The Cotswolds Guide

Stanway

J.M. Barrie, author of Peter Pan, was a regular visitor to this lovely little village on the Cotswold Way. He loved Stanway so much he donated the thatched cricket pavilion that rests on mushroom-shaped stones in the centre of what is little more than a cluster of houses dominated by the fascinating Jacobean Stanway House.

Stanway HouseThe house was given to Tewkesbury Abbey by Mercian leaders Odo and Dodo in 715. Supporting four monks it was the only remote property owned by the Abbey until the 12th century. The Abbey held onto the property for eight hundred years until it passed into the hands of the Tracy family. who are almost unique in England for having owned land since before the Norman Conquest.
Richard Tracy, who led the dissolution of Hailes Abbey, took over the lease for Stanway House from Abbot Segar in 1533. In time he was able to buy the freehold, which he left to his son Paul, who was made a Baronet in 1611. Paul began to rebuild the house, incorporating some of the early Tudor features. On his death it passed to his son, Sir Richard Tracy, who added the gatehouse in 1630. It was Paul's grandson, Sir Humphrey Tracy, who finally completed the building in 1640. Sir Humphrey was a Royalist supporter and had to pay heavy fines to avoid the property being confiscated after the Civil War.

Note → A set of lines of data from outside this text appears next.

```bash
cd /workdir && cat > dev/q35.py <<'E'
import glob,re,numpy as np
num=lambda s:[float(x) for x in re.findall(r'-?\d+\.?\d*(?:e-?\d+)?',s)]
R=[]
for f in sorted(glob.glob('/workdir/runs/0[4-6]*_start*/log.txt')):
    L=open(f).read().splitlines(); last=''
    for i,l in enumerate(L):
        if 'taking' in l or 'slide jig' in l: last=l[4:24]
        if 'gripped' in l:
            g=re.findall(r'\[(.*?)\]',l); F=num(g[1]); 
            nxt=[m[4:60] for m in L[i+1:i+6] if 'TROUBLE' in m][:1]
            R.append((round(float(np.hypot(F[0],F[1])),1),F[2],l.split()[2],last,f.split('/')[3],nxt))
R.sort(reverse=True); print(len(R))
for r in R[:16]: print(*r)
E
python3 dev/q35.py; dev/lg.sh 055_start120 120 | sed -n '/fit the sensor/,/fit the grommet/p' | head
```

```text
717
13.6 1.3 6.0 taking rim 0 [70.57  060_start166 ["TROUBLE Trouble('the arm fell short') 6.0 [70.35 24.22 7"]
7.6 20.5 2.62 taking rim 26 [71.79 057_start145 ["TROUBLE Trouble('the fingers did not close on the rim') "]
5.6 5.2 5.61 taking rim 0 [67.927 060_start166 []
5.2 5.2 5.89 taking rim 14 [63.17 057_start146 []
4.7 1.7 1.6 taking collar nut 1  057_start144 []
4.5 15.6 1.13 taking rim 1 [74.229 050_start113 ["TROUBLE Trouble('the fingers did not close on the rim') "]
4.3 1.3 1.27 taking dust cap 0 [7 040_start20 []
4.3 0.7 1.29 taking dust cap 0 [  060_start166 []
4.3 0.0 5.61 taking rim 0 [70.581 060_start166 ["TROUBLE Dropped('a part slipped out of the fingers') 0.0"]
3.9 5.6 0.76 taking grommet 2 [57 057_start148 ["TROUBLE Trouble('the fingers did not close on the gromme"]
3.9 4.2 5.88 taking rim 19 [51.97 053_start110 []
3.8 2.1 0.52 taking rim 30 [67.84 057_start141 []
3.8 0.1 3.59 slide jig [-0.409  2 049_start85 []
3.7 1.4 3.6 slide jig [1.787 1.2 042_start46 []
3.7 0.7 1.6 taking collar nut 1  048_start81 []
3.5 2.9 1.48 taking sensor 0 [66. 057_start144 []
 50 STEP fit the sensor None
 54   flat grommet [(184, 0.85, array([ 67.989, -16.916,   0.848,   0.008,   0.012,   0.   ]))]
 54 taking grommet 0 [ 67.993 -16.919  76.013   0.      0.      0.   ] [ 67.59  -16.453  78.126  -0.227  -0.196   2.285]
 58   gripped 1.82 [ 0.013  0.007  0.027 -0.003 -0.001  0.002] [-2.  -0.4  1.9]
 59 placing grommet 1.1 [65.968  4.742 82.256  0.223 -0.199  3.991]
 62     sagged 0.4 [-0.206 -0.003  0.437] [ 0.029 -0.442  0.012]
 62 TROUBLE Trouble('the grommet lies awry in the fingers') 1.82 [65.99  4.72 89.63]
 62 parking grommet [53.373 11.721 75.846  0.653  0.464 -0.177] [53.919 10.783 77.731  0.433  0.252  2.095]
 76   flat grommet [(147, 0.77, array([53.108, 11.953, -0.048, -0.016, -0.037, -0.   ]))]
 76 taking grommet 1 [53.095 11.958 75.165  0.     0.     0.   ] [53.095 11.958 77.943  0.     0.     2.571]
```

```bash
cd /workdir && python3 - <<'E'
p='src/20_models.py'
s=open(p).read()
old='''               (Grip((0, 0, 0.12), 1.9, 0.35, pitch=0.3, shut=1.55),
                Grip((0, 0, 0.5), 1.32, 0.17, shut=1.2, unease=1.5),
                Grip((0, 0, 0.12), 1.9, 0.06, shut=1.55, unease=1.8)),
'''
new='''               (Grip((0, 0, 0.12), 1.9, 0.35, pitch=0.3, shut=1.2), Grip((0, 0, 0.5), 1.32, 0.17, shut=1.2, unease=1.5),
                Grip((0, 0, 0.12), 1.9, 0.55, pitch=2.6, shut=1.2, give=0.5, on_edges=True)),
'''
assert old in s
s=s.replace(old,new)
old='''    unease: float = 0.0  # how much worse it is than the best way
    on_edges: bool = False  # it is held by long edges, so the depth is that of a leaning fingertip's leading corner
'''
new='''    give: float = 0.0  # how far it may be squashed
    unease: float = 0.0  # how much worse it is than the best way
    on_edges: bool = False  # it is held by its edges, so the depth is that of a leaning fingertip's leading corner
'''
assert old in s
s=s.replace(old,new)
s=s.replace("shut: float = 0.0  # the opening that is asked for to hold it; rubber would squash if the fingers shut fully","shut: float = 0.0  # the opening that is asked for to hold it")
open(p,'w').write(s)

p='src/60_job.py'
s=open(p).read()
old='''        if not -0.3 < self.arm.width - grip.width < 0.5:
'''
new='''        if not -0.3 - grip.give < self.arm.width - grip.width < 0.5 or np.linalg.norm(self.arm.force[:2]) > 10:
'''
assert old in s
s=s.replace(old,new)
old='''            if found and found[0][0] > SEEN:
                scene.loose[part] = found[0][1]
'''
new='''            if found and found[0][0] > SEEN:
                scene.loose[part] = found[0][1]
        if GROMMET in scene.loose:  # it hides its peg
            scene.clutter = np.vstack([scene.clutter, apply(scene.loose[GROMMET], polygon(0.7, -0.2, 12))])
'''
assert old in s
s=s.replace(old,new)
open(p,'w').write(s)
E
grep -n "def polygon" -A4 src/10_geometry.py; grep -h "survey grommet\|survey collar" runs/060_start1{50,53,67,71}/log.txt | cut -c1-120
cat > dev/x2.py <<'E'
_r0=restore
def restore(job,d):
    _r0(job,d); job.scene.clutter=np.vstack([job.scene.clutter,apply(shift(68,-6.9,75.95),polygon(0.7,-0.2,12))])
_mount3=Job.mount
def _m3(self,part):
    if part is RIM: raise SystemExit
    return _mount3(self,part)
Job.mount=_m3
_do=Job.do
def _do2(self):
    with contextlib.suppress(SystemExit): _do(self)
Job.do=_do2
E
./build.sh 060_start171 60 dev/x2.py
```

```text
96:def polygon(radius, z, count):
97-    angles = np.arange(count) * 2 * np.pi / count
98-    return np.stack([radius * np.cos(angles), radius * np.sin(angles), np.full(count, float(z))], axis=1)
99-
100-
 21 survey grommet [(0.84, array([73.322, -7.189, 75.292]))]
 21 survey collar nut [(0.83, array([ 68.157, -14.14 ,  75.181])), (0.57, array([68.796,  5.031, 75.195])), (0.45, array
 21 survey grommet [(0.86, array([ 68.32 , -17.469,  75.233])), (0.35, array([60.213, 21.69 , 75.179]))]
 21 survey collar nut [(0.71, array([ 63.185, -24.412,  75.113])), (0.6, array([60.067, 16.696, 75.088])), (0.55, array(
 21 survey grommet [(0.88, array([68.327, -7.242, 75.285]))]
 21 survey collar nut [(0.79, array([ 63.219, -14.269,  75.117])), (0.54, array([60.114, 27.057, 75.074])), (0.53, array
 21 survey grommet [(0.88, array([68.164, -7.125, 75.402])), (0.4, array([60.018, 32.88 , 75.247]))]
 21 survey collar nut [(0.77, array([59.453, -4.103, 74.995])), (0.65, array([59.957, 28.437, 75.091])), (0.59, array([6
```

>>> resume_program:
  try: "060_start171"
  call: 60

The Tracy line continued until 1817 when the house passed to Francis Charteris, 8th Earl of Wemyss and 4th Earl of March. Francis' mother was the great granddaughter of Ferdinando Tracy and the present resident, Lord Neidpath, is a direct descendent of Francis. Thus the house can claim to have been in the same family for over 450 years.

Now open to the public, Stanway house is described in glowing terms in Fodor's Great Britain Guidebook (1998). 'As perfect and pretty a Cotswold Manor House as anyone is likely to see.' It is built in delicious warm stone known as Guiting Yellow and has a stone roof. The oldest part of the house is the gabled west front which includes the great hall, where manorial courts were held until around 1800. It is a remarkably light room with an enormous full height bay window and a raised dais still in place at one end. Just off the hall is the drawing room, which contains a pair of antique Chippendale day beds from around 1760. Most of the furniture in the house has been there since it was made and there are plenty of fine specimens including rare paintings, two Broadwood pianos, a working Charles I shuffleboard table and a Chippendale exercise chair.

Perhaps even more spectacular than the house are the gardens. Lord Neidpath has implemented a restoration programme during the last decade and can now claim to have one of the finest water gardens in England. They were probably created in the 1720s for John Tracy by the eminent garden designer, Charles Bridgeman, who was gardener to Lord Cobham at Stowe before going on to become the Royal Gardener in 1727. The canal at Stanway is a typical feature of Bridgman's design, an arresting sheet of water situated oddly on a terrace 25 feet above the house. The canal now houses the largest gravity-fed fountain on earth. This single-jet fountain has a two inch bronze nozzle and is driven from a 100,000 gallon reservoir 580 feet above the canal, via a 12 inch diameter medium-density polyethylene pipe 2km long. When all the valves are open it can reach a height of 300 ft. The gardens also features fine specimen trees, broad terraced lawns, lavish herbaceous borders and a 14th century medieval tithe barn, with a stone roof supported by massive basecruck timbers. The tithe barn is now used for events and as a theatre.

Other interesting features of the house and gardens are a brewery, a dog's cemetery and a fantastic-looking pyramid erected in honour of John Tracy, who died there in 1735.